The music and lyrics for the 1926 Gaieties were written by Rodgers and Hart and introduced their famous song "Mountain Greenery". The music and lyrics for the 1930 version were written by many, including Marc Blitzstein, Vernon Duke, Ira Gershwin, E. Y. Harburg, and Johnny Mercer. (Note: Duke, Gershwin, and Harburg had contributed the song "I Am Only Human After All," which Duke said "became [his] passport to Broadway."Duke, Vernon (1955). "Passport to Paris")
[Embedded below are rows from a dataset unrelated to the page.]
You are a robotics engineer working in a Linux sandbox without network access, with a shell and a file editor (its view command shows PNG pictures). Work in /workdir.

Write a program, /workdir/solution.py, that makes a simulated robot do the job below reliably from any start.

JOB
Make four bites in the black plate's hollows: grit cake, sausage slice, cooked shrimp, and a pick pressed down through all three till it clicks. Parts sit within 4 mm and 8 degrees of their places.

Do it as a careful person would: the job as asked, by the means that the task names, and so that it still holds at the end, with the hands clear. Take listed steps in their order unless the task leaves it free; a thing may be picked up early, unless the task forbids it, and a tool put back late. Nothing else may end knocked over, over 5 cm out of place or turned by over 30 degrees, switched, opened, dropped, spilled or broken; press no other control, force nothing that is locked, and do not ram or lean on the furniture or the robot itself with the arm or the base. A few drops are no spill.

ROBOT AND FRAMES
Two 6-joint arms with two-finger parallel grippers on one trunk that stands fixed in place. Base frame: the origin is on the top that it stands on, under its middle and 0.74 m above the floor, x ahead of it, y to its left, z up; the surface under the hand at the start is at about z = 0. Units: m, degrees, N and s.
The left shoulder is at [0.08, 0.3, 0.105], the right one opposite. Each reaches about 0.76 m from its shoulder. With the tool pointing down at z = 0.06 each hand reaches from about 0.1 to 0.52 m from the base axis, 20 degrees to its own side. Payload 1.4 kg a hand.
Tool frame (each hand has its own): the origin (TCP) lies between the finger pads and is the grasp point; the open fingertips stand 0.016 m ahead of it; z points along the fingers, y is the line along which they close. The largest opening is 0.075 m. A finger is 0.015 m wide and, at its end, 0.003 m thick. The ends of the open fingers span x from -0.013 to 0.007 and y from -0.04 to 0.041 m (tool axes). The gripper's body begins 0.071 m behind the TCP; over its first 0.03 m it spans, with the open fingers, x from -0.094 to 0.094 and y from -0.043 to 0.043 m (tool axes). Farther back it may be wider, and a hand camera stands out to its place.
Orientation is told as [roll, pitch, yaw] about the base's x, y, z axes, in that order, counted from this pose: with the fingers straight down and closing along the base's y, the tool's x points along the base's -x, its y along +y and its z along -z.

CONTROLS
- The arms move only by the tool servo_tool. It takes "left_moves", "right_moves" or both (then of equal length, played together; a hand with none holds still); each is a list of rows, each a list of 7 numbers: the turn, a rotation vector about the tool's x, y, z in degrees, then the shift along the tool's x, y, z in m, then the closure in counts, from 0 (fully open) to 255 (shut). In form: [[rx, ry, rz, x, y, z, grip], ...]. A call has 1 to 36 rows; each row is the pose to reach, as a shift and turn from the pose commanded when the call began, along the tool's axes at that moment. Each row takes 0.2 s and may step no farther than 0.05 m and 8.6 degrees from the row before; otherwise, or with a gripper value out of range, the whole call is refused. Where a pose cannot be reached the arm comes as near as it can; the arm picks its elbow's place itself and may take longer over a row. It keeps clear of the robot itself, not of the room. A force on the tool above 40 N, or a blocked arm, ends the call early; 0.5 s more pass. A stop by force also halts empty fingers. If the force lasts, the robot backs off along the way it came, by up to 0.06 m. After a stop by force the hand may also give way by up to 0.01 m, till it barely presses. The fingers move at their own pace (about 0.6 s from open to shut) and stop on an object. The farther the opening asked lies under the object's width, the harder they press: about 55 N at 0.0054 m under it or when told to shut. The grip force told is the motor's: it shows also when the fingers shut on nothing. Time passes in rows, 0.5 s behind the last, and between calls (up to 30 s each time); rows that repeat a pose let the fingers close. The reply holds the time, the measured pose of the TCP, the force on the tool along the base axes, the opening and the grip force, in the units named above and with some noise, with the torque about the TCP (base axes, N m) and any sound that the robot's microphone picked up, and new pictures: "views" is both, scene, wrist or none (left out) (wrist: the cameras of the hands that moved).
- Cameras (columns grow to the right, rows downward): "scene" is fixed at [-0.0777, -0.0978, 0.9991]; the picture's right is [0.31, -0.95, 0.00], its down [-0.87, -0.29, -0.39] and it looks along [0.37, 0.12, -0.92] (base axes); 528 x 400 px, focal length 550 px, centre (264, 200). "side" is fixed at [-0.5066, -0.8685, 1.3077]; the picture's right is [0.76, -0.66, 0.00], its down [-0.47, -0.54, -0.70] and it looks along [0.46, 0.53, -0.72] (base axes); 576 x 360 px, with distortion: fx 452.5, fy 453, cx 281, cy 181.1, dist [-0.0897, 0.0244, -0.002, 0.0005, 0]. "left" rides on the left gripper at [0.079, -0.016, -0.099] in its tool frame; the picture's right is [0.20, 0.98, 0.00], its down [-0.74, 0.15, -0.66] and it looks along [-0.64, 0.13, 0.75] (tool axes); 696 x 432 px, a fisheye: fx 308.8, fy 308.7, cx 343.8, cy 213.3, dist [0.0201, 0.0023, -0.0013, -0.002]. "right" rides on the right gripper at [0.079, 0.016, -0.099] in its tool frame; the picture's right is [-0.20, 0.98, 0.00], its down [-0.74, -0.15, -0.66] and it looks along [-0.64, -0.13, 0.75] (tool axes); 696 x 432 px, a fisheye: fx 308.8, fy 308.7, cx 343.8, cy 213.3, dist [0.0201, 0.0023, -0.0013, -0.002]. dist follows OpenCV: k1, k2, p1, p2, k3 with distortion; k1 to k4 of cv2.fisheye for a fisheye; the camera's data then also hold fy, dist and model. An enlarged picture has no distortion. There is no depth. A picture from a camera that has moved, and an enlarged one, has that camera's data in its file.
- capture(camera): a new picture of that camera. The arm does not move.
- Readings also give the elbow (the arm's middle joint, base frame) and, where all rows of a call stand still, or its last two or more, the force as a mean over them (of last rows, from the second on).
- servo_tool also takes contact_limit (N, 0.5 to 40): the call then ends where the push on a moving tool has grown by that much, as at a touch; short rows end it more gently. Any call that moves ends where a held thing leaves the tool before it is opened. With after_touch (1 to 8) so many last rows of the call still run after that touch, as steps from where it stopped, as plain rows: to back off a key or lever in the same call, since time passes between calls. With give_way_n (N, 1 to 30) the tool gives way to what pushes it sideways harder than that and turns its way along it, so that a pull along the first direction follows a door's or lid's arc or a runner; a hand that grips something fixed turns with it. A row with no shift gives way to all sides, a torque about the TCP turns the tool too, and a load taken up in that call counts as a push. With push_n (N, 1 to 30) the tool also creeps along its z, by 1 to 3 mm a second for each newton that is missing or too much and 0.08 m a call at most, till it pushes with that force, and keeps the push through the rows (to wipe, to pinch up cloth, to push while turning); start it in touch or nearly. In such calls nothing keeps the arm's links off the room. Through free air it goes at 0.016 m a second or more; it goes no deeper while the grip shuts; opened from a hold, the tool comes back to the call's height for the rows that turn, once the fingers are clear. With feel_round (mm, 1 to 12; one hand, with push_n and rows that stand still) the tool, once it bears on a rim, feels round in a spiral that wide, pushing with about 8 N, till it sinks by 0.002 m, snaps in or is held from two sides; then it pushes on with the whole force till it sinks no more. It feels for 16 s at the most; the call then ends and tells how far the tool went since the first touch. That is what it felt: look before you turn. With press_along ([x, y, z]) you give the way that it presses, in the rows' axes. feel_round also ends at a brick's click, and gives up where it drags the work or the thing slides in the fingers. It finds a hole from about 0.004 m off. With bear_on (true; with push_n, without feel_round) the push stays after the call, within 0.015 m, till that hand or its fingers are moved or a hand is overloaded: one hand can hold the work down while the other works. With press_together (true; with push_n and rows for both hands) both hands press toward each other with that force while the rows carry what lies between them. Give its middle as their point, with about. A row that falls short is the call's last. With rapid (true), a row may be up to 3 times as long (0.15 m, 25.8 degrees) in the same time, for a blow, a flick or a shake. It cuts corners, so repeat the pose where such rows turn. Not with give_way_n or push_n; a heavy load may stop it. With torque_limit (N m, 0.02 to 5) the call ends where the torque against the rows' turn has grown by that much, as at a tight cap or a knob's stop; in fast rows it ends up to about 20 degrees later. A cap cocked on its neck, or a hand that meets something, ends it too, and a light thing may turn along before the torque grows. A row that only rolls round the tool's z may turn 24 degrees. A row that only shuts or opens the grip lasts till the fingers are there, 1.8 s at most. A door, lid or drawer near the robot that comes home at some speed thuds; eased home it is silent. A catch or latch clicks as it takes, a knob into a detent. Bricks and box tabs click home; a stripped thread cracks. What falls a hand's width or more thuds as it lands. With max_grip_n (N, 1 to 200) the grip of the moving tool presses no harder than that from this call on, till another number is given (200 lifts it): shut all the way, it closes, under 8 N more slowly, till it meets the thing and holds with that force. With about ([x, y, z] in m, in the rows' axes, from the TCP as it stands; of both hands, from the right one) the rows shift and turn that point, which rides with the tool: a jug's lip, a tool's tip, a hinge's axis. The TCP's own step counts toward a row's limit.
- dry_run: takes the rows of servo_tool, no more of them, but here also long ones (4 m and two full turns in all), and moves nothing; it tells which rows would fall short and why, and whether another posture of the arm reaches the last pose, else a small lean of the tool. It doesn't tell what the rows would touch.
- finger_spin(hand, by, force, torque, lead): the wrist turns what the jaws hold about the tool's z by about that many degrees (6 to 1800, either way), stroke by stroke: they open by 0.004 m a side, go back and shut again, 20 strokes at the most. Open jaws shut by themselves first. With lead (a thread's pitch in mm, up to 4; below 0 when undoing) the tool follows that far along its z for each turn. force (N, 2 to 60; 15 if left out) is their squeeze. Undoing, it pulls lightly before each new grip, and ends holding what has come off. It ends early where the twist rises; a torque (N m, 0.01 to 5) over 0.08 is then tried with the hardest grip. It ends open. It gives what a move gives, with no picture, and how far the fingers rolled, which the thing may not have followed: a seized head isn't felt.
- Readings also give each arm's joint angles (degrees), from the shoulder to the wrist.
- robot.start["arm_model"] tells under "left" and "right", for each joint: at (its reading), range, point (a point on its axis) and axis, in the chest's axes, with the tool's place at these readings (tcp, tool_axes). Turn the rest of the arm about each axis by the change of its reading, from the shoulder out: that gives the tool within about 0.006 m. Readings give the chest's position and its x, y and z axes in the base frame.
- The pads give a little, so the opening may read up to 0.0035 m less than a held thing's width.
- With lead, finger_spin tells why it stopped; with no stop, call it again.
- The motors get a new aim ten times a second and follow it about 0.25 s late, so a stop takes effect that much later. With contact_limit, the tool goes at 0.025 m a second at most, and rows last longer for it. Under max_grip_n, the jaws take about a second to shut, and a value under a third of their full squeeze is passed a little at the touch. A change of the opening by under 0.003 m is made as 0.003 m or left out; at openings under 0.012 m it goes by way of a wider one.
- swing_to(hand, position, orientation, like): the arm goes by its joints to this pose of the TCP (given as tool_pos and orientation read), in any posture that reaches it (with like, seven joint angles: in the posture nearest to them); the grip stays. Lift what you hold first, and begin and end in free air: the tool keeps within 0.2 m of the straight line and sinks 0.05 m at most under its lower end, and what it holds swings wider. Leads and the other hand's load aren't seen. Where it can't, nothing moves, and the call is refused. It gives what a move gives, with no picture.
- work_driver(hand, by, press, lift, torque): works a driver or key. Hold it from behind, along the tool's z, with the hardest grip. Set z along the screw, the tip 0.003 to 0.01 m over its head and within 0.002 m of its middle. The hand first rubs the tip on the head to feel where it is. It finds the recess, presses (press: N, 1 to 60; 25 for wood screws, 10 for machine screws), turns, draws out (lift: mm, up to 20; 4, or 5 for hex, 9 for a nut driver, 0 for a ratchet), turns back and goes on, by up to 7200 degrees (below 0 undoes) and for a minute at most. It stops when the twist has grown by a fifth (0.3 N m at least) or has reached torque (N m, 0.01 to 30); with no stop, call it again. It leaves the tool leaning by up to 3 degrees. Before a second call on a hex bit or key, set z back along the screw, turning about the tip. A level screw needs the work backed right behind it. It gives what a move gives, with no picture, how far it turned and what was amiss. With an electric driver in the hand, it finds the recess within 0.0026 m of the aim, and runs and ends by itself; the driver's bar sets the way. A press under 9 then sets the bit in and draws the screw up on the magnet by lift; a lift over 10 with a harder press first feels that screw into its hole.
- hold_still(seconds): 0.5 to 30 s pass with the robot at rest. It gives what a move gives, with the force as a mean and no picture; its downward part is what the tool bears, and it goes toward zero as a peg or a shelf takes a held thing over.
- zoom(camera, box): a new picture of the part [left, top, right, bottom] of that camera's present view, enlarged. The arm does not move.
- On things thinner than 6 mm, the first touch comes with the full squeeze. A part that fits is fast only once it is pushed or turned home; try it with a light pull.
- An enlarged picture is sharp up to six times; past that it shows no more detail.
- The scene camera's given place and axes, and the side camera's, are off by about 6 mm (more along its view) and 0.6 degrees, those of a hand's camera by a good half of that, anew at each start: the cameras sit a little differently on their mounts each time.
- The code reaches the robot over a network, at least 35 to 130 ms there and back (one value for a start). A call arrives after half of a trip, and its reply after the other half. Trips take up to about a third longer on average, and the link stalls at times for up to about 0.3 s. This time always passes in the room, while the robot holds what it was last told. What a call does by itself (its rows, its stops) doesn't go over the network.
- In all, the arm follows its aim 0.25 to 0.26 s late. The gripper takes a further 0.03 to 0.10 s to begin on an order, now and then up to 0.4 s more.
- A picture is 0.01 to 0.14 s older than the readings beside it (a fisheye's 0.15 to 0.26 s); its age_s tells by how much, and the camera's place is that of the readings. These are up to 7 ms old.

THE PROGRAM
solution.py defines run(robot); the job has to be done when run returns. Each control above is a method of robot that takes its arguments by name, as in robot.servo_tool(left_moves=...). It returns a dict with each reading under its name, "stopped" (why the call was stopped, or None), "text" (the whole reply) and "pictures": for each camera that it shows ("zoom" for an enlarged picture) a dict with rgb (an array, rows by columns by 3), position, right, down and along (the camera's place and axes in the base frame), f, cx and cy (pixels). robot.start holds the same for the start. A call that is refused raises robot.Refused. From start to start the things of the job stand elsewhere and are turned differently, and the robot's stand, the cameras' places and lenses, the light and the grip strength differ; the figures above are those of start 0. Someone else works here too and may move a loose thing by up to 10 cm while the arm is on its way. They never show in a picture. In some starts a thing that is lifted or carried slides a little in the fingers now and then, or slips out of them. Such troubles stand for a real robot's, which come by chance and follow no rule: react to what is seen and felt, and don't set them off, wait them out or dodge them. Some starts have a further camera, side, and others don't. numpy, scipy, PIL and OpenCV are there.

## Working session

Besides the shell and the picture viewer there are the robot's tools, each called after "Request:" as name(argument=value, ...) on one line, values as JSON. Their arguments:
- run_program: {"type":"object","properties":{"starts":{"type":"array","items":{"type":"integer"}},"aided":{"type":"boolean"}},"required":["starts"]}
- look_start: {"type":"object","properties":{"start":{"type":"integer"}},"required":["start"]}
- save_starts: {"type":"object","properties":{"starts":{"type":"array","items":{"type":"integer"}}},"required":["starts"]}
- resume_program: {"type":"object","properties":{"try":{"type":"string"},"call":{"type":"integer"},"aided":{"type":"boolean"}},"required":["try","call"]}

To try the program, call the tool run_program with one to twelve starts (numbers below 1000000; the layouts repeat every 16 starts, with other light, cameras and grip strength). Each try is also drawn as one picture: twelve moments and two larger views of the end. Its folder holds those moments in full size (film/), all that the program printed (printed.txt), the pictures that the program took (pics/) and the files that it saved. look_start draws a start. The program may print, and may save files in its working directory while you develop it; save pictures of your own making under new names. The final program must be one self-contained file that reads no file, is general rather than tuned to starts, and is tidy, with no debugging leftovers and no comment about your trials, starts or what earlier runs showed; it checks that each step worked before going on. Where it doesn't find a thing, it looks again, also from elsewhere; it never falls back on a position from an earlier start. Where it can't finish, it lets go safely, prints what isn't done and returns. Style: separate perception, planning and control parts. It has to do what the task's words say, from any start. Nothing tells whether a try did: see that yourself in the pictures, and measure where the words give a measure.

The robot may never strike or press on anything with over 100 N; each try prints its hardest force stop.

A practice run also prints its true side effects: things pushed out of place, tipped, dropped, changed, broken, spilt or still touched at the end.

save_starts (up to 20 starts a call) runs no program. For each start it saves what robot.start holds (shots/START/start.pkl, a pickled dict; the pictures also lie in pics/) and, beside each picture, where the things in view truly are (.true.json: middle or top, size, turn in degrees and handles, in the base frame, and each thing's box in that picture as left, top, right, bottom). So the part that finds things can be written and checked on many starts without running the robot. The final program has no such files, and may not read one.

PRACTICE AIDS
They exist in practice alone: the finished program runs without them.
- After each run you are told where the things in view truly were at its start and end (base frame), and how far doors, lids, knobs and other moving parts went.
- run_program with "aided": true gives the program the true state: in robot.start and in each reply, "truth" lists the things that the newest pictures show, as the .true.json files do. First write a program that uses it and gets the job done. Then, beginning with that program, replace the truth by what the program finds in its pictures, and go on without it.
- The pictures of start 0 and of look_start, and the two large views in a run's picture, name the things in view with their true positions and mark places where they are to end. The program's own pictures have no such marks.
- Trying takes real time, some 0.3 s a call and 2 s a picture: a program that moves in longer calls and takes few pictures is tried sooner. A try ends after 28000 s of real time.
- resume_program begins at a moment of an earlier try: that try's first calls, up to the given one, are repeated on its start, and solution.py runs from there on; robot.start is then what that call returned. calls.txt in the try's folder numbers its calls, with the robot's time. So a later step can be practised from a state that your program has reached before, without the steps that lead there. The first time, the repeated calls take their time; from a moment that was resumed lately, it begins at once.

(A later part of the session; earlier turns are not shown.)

== Sketches and musical numbers ==
The opening number, "Soliciting Subscriptions" was a spoof of the Theatre Guild's "serious pretensions", along with the following song, "Gilding the Guild". Ryskind wrote skits including a satire of President and Mrs. Calvin Coolidge, and a parody of the Scopes Trial, which was dropped from the show after William Jennings Bryan died on July 25, 1925. Libby Holman's solo, "Black and White" was later dropped. Sterling Holloway and June Cochrane introduced the song "Manhattan", as its "easygoing strolling melody and ingeniously rhymed lyric related all of the everyday pleasures to be found in New York". The "wittily unsentimental" "Sentimental Me" was praised by the critics and was a hit money-maker as well.

== Songs ==
Note: music by Rodgers and lyrics by Hart except as noted.

- Act 1
- Soliciting Subscriptions
- Gilding the Guild
- Butcher, Baker, Candle-Stick Maker (Lyrics by Benjamin M. Kaye, Music by Mana Zucca)
- An Old-Fashioned Girl (Lyrics by Edith Meiser)
- April Fool
- Stage Managers' Chorus (Lyrics by Hart and Dudley Digges)
- The Joy Spreader

- Act 2
- Rancho Mexicano (Music by Tatanacho)
- Ladies of the Box Office
- Mr. and Mrs.
- Manhattan
- The Three Musketeers
- Do You Love Me (I Wonder)?
- Black and White

- "Sentimental Me (And Poor Romantic You)" was also in the revue although not listed in the Internet Broadway Database.